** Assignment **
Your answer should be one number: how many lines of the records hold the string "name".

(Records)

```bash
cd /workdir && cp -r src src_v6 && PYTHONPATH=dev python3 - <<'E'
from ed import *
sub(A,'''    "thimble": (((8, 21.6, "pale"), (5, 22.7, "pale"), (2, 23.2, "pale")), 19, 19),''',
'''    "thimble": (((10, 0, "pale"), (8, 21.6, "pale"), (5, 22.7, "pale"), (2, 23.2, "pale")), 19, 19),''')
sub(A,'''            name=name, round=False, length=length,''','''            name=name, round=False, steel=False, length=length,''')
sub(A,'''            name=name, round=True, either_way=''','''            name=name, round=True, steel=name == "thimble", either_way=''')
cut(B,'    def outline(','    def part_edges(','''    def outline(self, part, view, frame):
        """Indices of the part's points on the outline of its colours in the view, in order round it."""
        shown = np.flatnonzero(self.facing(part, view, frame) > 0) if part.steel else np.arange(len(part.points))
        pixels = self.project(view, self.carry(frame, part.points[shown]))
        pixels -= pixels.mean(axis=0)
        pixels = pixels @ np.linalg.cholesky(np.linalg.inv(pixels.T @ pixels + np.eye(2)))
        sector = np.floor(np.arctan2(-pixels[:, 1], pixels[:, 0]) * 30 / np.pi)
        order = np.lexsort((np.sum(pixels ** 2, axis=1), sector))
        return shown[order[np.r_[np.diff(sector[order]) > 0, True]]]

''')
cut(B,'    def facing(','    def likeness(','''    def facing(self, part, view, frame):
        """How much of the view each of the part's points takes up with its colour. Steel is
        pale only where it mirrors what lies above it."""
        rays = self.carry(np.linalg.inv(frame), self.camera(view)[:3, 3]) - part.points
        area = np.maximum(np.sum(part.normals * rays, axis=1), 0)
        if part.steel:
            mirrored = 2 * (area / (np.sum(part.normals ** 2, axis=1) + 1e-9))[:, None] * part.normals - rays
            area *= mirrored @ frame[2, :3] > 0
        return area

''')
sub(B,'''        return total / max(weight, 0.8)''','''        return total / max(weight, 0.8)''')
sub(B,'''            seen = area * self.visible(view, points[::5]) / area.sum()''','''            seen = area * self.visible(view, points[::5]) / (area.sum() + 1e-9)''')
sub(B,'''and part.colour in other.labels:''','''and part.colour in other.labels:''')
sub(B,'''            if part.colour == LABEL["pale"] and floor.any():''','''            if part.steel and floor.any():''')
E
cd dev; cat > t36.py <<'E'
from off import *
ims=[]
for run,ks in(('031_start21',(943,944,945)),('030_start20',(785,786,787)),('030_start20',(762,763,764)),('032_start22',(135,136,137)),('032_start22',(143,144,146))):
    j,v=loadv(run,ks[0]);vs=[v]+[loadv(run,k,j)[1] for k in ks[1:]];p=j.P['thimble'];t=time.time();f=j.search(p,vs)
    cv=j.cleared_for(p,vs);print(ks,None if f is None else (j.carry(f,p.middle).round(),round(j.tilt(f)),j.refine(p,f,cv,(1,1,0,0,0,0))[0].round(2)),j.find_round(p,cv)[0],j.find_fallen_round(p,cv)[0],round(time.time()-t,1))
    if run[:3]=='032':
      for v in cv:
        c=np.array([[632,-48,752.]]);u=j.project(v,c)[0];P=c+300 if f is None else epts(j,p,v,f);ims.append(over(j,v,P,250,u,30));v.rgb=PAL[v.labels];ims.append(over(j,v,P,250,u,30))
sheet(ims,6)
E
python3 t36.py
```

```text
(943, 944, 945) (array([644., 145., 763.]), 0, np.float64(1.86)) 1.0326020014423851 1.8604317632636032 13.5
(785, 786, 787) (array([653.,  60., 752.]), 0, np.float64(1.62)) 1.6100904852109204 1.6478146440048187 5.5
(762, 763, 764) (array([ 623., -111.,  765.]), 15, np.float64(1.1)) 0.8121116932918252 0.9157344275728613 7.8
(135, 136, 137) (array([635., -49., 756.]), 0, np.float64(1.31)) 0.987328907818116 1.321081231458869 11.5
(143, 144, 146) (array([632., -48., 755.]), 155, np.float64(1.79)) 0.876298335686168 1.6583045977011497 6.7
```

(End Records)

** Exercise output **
2